Sleep as a survival strategy
This week's paper, Bacterial persistence and bet hedging in Sinorhizobium meliloti, was just published in Communicative and Integrative Biology. It's a brief but important follow-up to a paper in Current Biology, which I've already discussed.
Bacterial persisters are a serious medical problem. An infection that appears to have been cured by antibiotics sometimes "springs back to life." Evolutionary biologists have focused on cases where the renewed infection is caused by an antibiotic-resistant mutant, a classic example of evolution by human-imposed selection. Sometimes, however, the resurgent bacteria are still susceptible to the original antibiotic, yet bounce back after one or more treatments. What gives?

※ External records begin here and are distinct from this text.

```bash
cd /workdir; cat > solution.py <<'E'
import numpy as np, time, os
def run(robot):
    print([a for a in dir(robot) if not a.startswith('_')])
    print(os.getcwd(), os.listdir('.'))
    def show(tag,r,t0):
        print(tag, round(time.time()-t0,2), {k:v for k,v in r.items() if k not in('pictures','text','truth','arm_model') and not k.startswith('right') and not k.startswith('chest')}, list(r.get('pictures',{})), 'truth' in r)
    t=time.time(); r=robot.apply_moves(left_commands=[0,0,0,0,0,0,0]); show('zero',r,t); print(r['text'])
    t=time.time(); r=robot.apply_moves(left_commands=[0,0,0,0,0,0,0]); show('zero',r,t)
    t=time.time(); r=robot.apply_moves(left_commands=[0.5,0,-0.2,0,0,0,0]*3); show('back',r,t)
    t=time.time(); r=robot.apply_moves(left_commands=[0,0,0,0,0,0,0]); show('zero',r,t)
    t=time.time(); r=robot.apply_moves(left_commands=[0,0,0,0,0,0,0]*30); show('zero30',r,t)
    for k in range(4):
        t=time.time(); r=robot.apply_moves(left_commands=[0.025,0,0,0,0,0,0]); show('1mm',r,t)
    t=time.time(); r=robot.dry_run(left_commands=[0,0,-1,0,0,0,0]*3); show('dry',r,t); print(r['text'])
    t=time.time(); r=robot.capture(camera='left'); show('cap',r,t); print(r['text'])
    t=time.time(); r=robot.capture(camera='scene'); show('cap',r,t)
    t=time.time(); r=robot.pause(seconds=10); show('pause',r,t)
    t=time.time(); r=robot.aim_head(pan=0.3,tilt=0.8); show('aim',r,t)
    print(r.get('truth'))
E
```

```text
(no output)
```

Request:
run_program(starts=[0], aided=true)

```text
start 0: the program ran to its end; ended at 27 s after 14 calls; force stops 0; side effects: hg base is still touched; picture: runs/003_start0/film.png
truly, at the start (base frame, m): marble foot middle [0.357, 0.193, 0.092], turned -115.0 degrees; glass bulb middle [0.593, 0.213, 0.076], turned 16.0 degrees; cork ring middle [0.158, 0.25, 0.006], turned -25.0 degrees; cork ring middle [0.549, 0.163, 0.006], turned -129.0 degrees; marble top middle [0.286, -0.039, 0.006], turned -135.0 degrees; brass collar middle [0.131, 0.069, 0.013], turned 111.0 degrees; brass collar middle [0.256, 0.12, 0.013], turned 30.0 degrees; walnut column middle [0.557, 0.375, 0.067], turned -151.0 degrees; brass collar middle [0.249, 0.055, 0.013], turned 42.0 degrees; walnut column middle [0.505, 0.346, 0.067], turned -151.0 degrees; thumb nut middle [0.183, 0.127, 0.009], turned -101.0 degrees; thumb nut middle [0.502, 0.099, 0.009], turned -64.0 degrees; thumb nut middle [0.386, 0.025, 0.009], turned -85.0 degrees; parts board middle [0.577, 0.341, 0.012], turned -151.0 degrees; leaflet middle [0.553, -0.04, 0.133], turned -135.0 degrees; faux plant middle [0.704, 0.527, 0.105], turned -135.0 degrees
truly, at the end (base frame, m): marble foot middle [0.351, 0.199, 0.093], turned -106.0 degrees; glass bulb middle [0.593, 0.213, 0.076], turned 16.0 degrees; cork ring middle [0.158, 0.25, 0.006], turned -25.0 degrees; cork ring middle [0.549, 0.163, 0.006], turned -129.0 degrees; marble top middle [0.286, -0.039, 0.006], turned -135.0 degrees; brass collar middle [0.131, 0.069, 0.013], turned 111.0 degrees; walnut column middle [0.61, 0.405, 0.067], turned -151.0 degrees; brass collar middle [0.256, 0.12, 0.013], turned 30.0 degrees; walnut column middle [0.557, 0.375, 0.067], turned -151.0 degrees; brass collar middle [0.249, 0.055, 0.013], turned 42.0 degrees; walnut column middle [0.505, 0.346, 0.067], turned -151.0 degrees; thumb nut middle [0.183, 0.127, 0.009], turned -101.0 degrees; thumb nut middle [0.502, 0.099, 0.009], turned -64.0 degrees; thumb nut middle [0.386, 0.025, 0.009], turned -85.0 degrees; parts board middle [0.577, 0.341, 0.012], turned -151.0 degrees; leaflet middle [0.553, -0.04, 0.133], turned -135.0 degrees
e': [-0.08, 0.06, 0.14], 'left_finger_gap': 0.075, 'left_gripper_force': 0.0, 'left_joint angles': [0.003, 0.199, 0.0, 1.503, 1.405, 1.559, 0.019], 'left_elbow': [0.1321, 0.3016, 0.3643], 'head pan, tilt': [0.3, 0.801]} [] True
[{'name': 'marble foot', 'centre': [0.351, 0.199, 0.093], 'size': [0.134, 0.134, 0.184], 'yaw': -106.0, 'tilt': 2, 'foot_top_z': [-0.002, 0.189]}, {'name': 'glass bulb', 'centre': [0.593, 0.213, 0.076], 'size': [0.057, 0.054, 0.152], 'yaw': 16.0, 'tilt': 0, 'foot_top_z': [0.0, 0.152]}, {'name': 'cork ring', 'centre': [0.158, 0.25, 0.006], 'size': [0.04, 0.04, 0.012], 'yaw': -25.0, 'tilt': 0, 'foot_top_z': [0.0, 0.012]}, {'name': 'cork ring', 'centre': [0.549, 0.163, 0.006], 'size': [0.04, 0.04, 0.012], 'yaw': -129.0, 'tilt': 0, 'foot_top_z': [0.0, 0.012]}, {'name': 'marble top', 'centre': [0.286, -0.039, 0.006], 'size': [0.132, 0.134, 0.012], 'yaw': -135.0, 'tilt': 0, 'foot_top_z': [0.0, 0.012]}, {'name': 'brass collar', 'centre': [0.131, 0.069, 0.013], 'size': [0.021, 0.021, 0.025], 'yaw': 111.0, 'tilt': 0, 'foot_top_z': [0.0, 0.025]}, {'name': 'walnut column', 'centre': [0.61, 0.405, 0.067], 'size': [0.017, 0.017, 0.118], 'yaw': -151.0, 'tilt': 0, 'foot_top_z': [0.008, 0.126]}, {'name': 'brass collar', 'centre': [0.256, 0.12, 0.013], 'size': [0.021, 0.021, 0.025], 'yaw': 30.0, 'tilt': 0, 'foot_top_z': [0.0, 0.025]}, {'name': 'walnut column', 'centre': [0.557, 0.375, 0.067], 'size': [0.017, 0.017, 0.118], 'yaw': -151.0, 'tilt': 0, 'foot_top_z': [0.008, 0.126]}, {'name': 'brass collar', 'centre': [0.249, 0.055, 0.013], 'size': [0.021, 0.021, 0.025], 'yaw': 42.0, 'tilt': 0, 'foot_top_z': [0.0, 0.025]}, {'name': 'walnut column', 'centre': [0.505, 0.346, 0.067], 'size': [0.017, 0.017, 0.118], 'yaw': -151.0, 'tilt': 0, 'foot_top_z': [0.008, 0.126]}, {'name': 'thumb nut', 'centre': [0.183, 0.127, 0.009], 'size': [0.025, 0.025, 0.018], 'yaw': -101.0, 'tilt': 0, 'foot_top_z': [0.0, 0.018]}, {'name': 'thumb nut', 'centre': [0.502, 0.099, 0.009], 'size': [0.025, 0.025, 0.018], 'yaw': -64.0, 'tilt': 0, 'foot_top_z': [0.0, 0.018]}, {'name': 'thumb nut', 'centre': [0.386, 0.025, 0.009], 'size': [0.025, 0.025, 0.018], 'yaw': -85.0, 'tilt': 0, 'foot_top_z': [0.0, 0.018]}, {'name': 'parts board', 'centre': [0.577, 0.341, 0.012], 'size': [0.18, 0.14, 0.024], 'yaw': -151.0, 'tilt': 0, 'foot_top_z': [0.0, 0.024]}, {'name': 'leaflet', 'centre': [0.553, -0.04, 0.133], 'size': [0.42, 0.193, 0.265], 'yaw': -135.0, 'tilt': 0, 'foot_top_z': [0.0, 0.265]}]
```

Many antibiotics only kill bacteria that are actively growing. So, if a few cells go dormant, these persisters may survive until the antibiotic breaks down, even if they aren't otherwise resistant.
Will Ratcliff recently reported that Sinorhizobium meliloti bacteria, best known as the nitrogen-fixing, root-nodule symbiont of alfalfa, can also make dormant cells. When S. meliloti cells divide, under starvation conditions, the elder daughter inherits most of the accumulated wealth (energy-rich polyhydroxybutyrate or PHB) and the younger daughter goes off to seek her fortune. You can see this unequal allocation of PHB in the Nile-red-stained image of a dividing cell, below right.
This apparent bet-hedging strategy is much more organized and more common than the random, one-in-a-thousand process that seems typical of human pathogens. A rhizobial population that starts with the usual normal distribution of PHB (above left) divides, initially, into one with roughly equal numbers of persisters and growers (above center).
Our original paper showed that about 70% of the high-PHB S. meliloti persisters are still alive after 528 days without food. So the well-known ability of rhizobia to survive in soil for months or years between legume hosts may not depend on their ability to out-compete other soil bacteria for limited food supplies.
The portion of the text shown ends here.